Martes 17.07.2018

Razones de una moción de censura

Por segunda vez en la misma legislatura el gobierno de Mariano Rajoy se enfrenta a una moción de censura, esta vez con la excusa de una sentencia que afecta a numerosos altos cargos del PP, del partido y del Gobierno de José María Aznar.

Vale la pena recordarlo porque, que yo sepa, ningún miembro del actual gobierno, ni de la ejecutiva de ese partido figuran entre los condenados.

Entonces, ¿a qué se debe la prisa en agarrarse a esta sentencia para presentar una moción de censura, sin que esté claro que esta cuente con los votos necesarios para llevarla adelante y, sobre todo, sin que se sepa el coste de todos y cada uno de esos apoyos?

Veamos las posibles razones de cada grupo político para mirar con simpatía esta oportunidad de cambiar al gobierno del partido más apoyado en las dos últimas elecciones.

Para Pedro Sánchez, vapuleado en esas mismas elecciones y en las últimas encuestas  -el hombre que ha llevado a su partido a los peores resultados de su historia- es una oportunidad de revertir esa imagen de perdedor y aparentar liderazgo. Pero si el argumento oficial es devolver el prestigio a las instituciones ¿por qué no dejar que sean los ciudadanos quienes pongan a cada uno en su sitio? Pedro Sánchez quiere elecciones, pero no ahora. ¿Por qué? Quiere gobernar, quiere forjarse una imagen de hombre de Estado a costa de poner al país en una situación de inestabilidad presente y futura, pero además porque quiere dejar “colocados” sus peones para ese momento en que, inevitablemente, deberá convocar esas elecciones a las que, por ahora, no quiere poner fecha. ¿Tendrá algo que ver el próximo relevo de Carlos Lesmes al frente del Consejo General del Poder Judicial? ¿Los futuros relevos en el TC? Ah, y no olvidemos la elección -parece que ya dentro de poco- del futuro Director de RTVE…

¿Y qué pueden querer los otros grupos a cambio de su voto afirmativo?

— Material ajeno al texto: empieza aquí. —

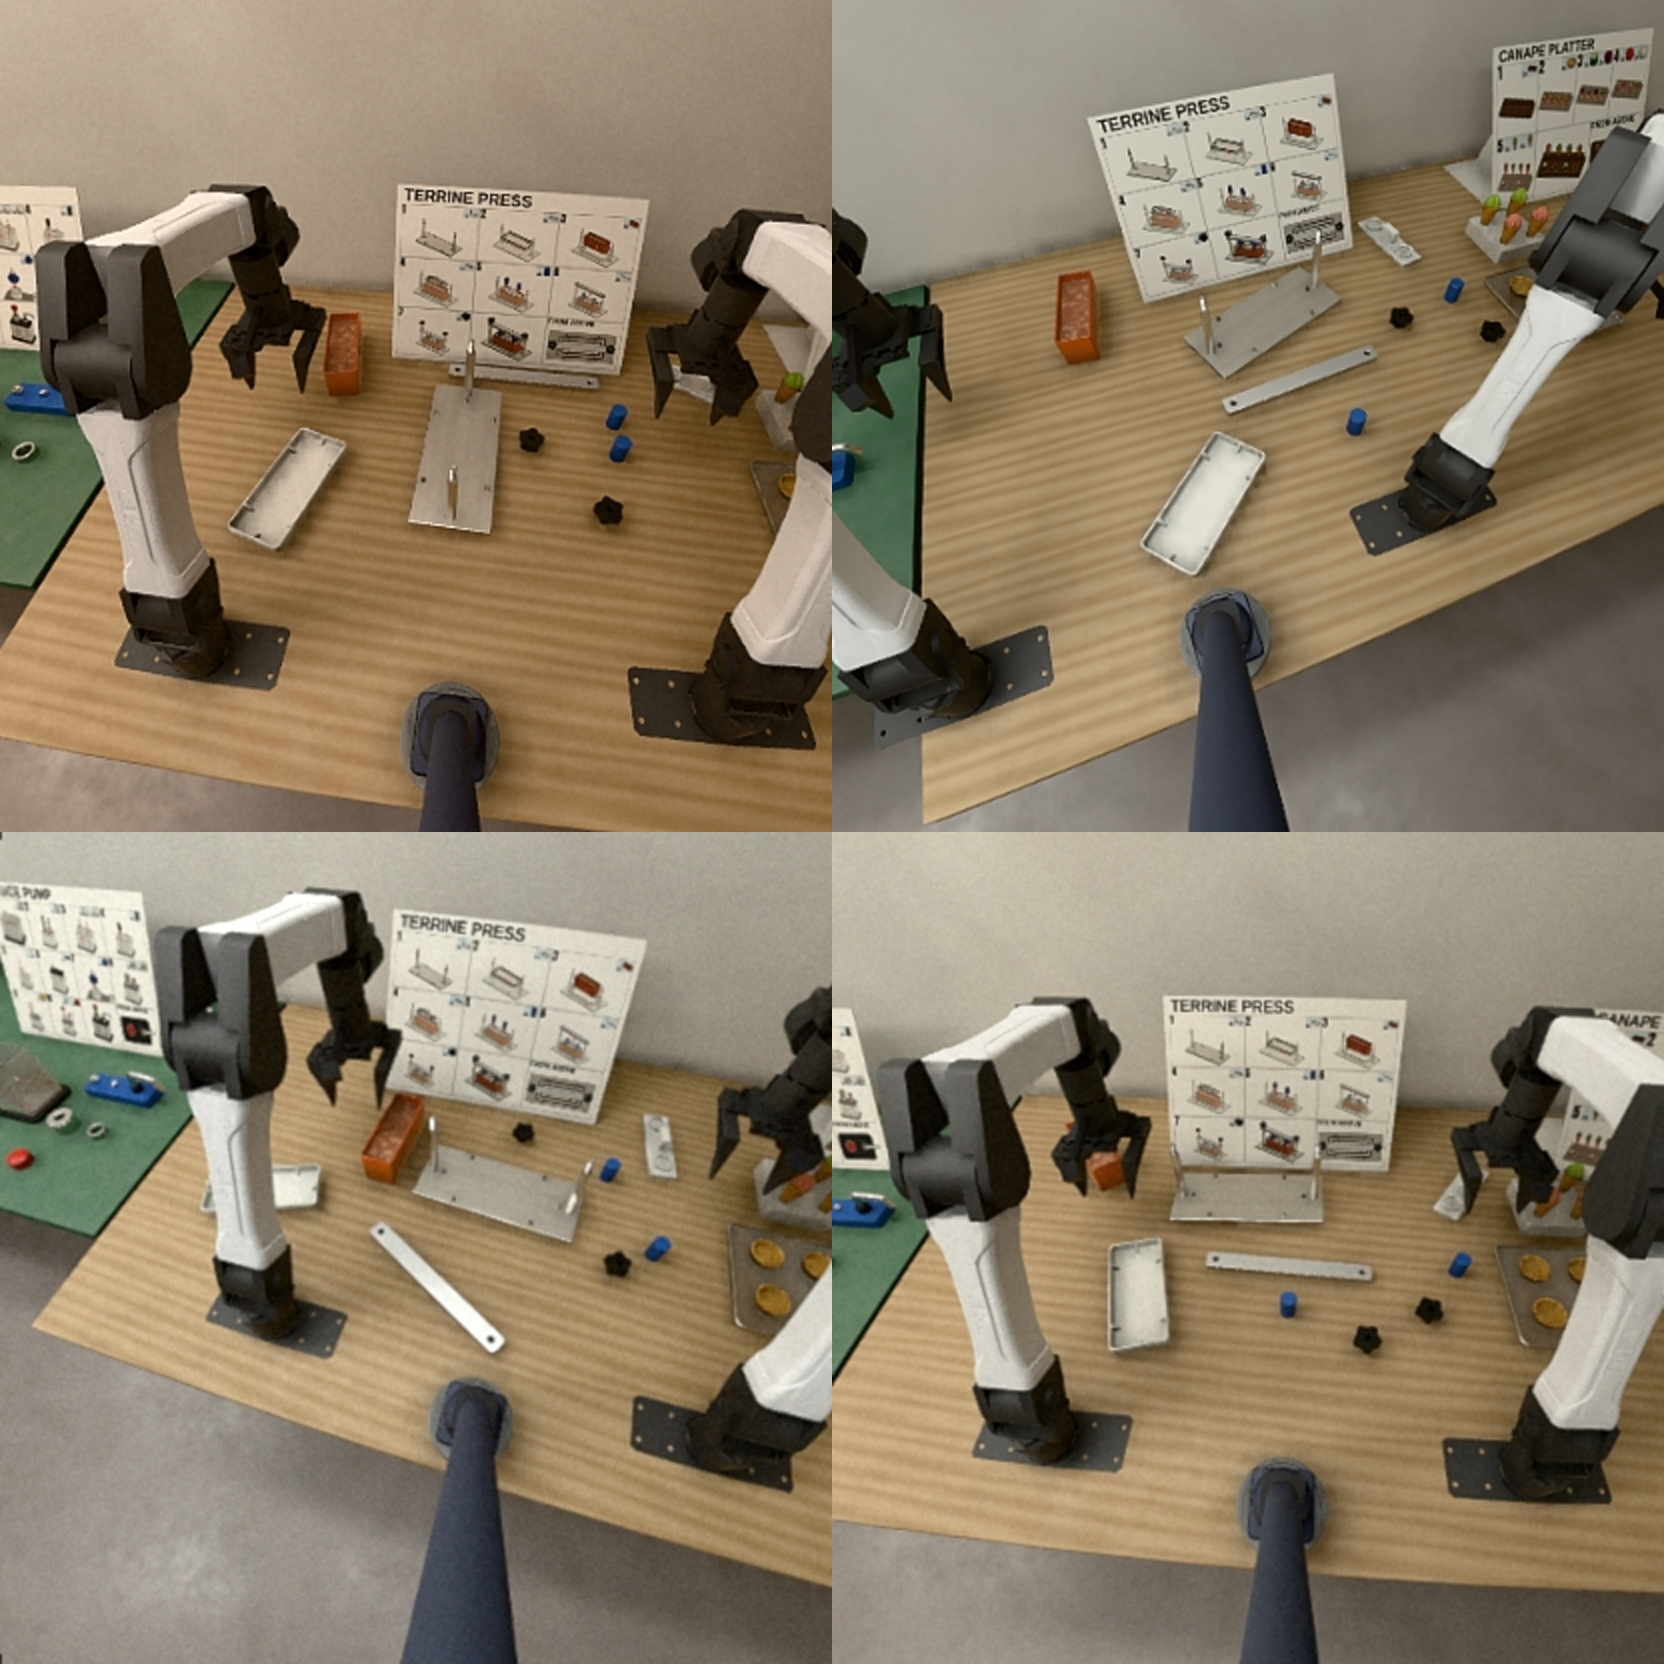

Veamos a los nacionalistas. Sus votos siempre han tenido un precio, en dinero o en concesiones y con frecuencia ambas.

Empecemos por el PNV. Acaban de estrujar la bolsa de los Presupuestos Generales de Estado así que la cosa no va de dinero pero ¿Qué tal si el futuro Presidente del Gobierno acepta la redacción del nuevo Estatuto vasco que están preparando y que reivindica, entre otras “menudencias”, el derecho a la autodeterminación?

Por parte de los separatistas catalanes ya lo han dicho; salida de los políticos presos y regreso de los fugados (aunque no sé cómo se obliga a volver a quién huyó por voluntad propia…). Una postura lógica en quienes tenían como una de sus prioridades poder nombrar a dedo a jueces y fiscales. Esto sin contar, con la exigencia de un referéndum “legal”. ¿Estará el futuro presidente del Gobierno dispuesto a estas concesiones a cambio de esos votos rupturistas?

A Pablo Iglesias ha venido Dios a verle. En medio de la polémica sobre su casoplón (perdón por el coloquialismo) consigue desviar la atención, no solo de sus militantes sino de toda la opinión pública, hacia otro asunto que le permite sacar pecho y retomar su maltrecho liderazgo. Además de permitirle cumplir el principal encargo de su financiador, el inefable Maduro, desestabilizar a España.

Para Ciudadanos es la ocasión de seguir con la senda de distanciamiento del gobierno del PP iniciada estos últimos meses.  Para demostrar que ellos son los únicos que saben hacer frente a los separatistas ante la supuesta inacción del Gobierno.

Una ensalada de intereses en la que el ingrediente menor es el interés del país, de sus ciudadanos. En la que los egos personales se sitúan por encima de cualquier consideración hacia aquellos de quienes realmente dependen y cuyos intereses aseguran defender: ¡NOSOTROS LOS CIUDADANOS!